Turning her head toward the dugout, Krueg's searching eyes met the proud, misty gaze of her parents, Korey and Angie.
The joyous expression that passed between the exultant trio revealed a deeper, more significant meaning than just winning the World Series. It was a poignant moment that emphasized the true meaning of life, death and survival.
For Karly Krueg, it symbolized the 10-year anniversary almost to the day of her dramatic triumph over a deadly adversary — acute lymphocytic leukemia — the same disease that claimed the life of former 49ers head coach Bill Walsh earlier this week.
Karly's rise to prominence as one of the area's top softball players has coaches and fans talking.
"She is absolutely an amazing girl considering just how far she has come after what she has been through," Lightning coach Darin Yray said. "It is incredible for her to be the caliber of player that she is after nearly losing her life twice and then undergoing all the chemotherapy treatments. She is one of the best out there on the diamond every single game."
Facing the specter of such a lethal disease, one that was considered an early death sentence for infants just a decade ago, might have seemed insurmountable to any family, let alone the Kruegs.
It was former Lodi High School sweethearts Korey Krueg, a muscular 6-footer who was a star football player in the late 1980s, and his wife, Angie Peterson, now both 36, that brought the infant Karly to Lodi Memorial Hospital after she grew feverish and had trouble breathing on June 30, 1997.
A routine exam by emergency room physicians concluded with an initial diagnosis of pneumonia. Puzzled by the diagnosis, Korey Krueg asked the emergency room doctor a fateful question.
"Before she got really sick, I noticed Karly had a lot of bruises," said Krueg, an engineer/EMT for the Mokelumne River Fire Station. "I asked the emergency room doctor about it. He said he would do some blood work."
It was that last-minute request posed by her father that ultimately led to Karly's accurate diagnosis of leukemia, and likely saved her life.

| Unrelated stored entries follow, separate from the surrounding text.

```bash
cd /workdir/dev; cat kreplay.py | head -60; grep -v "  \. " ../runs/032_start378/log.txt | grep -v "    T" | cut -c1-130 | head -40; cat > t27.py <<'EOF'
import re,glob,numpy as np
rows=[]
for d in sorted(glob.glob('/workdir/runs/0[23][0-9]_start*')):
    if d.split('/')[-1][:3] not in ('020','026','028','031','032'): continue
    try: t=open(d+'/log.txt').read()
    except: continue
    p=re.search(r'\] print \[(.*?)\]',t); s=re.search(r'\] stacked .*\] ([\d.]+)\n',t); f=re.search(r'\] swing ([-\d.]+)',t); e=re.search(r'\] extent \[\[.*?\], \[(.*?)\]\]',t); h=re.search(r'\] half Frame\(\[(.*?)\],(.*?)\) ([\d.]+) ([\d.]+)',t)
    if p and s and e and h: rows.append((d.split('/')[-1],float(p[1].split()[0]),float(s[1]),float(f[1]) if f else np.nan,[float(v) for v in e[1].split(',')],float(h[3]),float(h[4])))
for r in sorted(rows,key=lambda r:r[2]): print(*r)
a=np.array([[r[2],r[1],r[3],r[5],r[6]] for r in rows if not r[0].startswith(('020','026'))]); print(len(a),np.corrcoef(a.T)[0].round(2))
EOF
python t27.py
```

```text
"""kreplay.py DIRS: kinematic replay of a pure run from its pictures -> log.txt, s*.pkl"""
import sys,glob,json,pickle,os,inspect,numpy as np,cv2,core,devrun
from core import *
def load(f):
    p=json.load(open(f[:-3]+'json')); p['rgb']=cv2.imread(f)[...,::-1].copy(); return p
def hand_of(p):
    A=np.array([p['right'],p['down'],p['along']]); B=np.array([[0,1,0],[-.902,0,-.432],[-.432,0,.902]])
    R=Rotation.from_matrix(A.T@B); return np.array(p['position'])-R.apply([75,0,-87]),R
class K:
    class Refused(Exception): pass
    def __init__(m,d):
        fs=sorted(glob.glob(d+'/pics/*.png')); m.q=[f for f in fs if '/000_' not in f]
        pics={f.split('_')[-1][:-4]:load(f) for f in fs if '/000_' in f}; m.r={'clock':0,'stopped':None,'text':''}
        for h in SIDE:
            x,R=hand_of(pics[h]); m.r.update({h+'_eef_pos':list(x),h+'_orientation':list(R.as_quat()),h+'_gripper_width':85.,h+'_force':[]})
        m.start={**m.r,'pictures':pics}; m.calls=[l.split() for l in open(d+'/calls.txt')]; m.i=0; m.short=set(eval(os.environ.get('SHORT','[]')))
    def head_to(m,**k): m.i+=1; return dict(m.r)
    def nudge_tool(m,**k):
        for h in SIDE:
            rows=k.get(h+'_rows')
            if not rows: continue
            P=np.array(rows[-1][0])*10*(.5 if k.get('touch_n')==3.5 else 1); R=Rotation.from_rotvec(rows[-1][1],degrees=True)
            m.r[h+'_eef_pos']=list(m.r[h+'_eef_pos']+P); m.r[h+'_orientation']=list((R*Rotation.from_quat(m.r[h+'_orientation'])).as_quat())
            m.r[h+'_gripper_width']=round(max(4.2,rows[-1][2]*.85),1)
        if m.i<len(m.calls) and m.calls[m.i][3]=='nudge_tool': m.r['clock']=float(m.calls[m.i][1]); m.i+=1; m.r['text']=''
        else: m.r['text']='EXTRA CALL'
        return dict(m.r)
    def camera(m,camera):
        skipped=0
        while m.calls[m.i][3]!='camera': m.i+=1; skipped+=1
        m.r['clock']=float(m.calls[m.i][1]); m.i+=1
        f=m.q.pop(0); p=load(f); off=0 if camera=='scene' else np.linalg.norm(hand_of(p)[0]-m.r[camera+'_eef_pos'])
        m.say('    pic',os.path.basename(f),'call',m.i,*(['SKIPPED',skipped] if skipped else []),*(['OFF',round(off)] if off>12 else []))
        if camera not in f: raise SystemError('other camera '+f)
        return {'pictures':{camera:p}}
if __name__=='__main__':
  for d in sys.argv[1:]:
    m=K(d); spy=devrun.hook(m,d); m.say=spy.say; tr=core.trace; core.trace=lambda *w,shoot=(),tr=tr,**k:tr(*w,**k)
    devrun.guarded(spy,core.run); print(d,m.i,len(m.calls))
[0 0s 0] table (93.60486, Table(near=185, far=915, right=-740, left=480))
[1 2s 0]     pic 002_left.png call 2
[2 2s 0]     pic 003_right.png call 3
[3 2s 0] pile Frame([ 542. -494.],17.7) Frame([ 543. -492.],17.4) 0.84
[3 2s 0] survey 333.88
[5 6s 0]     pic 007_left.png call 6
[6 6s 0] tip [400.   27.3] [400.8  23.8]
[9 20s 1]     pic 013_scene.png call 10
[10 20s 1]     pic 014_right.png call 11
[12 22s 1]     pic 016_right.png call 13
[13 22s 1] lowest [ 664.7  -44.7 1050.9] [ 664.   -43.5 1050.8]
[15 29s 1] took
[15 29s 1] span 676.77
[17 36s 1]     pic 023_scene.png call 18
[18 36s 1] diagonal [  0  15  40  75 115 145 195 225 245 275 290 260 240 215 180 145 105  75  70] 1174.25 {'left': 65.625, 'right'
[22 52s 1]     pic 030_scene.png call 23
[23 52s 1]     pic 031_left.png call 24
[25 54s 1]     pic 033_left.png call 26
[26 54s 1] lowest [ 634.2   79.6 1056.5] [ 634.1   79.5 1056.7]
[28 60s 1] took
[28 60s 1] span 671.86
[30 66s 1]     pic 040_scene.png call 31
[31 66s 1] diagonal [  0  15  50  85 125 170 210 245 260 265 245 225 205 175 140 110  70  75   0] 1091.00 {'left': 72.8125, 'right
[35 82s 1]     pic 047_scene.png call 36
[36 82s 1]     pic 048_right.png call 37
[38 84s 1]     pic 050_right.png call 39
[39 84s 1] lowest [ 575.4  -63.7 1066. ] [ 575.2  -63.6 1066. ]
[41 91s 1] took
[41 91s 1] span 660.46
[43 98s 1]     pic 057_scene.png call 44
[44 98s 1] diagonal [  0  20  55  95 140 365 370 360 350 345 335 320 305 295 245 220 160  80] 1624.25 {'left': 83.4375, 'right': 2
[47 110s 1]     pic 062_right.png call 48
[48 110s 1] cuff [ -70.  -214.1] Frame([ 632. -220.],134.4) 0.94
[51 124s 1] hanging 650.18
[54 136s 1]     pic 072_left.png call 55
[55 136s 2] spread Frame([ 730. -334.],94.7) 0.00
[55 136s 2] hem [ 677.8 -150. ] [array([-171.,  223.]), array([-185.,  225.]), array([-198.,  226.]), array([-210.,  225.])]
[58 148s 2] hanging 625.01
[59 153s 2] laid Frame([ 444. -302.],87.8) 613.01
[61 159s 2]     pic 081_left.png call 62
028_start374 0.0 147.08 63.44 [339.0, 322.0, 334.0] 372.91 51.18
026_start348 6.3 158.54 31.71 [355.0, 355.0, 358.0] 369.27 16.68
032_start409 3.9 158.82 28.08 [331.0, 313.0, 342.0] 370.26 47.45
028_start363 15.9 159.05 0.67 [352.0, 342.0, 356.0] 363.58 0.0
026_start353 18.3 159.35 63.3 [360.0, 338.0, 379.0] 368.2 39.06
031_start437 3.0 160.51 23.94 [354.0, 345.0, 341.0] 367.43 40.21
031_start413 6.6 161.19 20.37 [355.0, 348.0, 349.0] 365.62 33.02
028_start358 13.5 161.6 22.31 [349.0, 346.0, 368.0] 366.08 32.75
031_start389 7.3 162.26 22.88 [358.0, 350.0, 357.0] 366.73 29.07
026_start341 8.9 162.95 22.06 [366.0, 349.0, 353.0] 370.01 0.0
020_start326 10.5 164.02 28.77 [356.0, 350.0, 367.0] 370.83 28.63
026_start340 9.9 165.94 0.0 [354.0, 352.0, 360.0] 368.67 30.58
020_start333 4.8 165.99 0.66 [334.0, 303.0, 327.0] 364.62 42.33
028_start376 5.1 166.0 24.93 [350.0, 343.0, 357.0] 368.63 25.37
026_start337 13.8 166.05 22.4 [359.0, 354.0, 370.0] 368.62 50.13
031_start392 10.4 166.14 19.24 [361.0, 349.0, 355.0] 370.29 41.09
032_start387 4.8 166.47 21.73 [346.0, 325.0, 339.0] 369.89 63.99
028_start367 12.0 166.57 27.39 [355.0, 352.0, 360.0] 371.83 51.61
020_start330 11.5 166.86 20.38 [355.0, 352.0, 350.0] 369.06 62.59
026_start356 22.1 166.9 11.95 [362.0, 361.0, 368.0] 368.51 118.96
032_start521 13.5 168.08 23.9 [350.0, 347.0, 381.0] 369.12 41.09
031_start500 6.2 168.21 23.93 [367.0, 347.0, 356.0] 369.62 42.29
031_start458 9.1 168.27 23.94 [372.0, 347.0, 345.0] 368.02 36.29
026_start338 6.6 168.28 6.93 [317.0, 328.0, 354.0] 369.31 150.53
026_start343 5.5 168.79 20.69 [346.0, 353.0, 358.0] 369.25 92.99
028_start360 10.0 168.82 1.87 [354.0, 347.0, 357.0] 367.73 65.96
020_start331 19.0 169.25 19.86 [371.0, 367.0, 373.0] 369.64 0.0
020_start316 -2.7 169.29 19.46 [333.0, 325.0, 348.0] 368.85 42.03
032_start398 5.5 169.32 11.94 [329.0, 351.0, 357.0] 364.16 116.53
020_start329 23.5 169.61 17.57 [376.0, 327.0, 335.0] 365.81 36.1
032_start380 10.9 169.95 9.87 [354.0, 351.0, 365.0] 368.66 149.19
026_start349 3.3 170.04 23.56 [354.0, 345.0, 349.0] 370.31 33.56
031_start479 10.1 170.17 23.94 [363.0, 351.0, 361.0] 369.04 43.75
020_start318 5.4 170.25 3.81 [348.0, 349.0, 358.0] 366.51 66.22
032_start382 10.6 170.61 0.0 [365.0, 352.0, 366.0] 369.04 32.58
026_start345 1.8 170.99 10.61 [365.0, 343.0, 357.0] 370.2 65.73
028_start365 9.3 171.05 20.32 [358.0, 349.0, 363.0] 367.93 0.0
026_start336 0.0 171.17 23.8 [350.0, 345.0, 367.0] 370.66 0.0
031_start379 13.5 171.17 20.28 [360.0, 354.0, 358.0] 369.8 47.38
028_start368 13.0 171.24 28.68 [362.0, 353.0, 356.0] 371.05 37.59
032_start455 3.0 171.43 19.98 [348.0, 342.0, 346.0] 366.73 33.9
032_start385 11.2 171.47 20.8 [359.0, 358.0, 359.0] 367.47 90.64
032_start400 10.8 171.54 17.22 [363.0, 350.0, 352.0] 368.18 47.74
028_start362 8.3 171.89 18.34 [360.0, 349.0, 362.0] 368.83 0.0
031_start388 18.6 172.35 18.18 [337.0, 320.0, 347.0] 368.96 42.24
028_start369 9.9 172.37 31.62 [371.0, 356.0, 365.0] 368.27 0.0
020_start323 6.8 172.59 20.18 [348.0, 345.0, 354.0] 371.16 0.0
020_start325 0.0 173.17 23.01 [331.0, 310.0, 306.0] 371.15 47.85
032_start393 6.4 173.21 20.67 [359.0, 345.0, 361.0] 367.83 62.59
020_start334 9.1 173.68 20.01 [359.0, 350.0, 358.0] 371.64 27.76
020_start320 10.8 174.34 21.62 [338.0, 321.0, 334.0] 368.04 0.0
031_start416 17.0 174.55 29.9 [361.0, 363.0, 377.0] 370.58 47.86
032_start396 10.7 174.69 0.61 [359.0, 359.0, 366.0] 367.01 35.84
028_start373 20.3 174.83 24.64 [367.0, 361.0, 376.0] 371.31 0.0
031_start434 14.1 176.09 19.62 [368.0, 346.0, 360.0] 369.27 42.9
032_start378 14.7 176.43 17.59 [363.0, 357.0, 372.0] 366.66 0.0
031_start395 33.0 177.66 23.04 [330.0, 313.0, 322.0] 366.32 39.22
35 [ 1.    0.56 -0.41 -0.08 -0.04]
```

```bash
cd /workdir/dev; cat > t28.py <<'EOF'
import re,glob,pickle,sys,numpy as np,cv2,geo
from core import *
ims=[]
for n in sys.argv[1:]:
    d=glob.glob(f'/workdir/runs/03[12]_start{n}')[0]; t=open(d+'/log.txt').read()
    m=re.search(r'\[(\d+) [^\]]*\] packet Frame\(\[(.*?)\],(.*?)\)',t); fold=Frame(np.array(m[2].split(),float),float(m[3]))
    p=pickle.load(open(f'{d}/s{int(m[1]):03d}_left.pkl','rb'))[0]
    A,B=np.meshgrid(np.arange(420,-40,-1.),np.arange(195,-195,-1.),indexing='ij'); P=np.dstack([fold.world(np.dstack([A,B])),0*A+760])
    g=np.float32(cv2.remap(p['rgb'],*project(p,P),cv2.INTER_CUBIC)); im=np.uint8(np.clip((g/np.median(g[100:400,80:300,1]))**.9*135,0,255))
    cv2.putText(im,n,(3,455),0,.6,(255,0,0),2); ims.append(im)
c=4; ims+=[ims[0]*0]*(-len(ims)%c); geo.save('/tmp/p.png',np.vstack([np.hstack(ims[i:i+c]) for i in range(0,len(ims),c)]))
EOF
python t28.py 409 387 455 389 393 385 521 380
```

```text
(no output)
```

The blood work revealed that Karly's white blood cell count had soared well beyond the normal level.
"I am sorry to tell you that your daughter is extremely sick," the doctor said. "Karly needs to be airlifted to Sutter Children's Hospital in Sacramento immediately."
Stunned, Korey Krueg asked the doctor if Karly was going to live.
"He said he honestly could not tell me that," Korey Krueg said. "He said the next few hours were critical."
A shocked father rushed home two blocks away to grab some personal items for the trip, but when he arrived back at Lodi Memorial just minutes later, his wife and daughter were already gone.
The paramedics had strapped Angie onto the ambulance gurney with Karly on top of her, and the emergency transport sped to Sacramento, sirens blaring the entire way.
After surviving six days in the children's intensive care unit, Karly was moved to a regular room as she continued the grueling chemotherapy treatments that left her swollen and bald, but alive.
During the early stages of battling the disease, Karly suffered through three extremely painful lumbar punctures, also known as spinal taps. Later, as it became apparent Karly was at least temporarily out of danger, her doctors approached the family with a question Angie Krueg remembers well.
"They asked us if we were planning on having more children, and we said yes. They said it might not be a bad time to have another child," Krueg recalls, explaining that the doctors wanted to use the blood stem cells from the umbilical cord when the baby was born as a precaution against a leukemia relapse for Karly.
A year later, a healthy baby girl, Korina, was born. The cord blood was salvaged, cryogenically frozen and then stored at a private clinic in Arizona. And the Kruegs are grateful that it's never been needed.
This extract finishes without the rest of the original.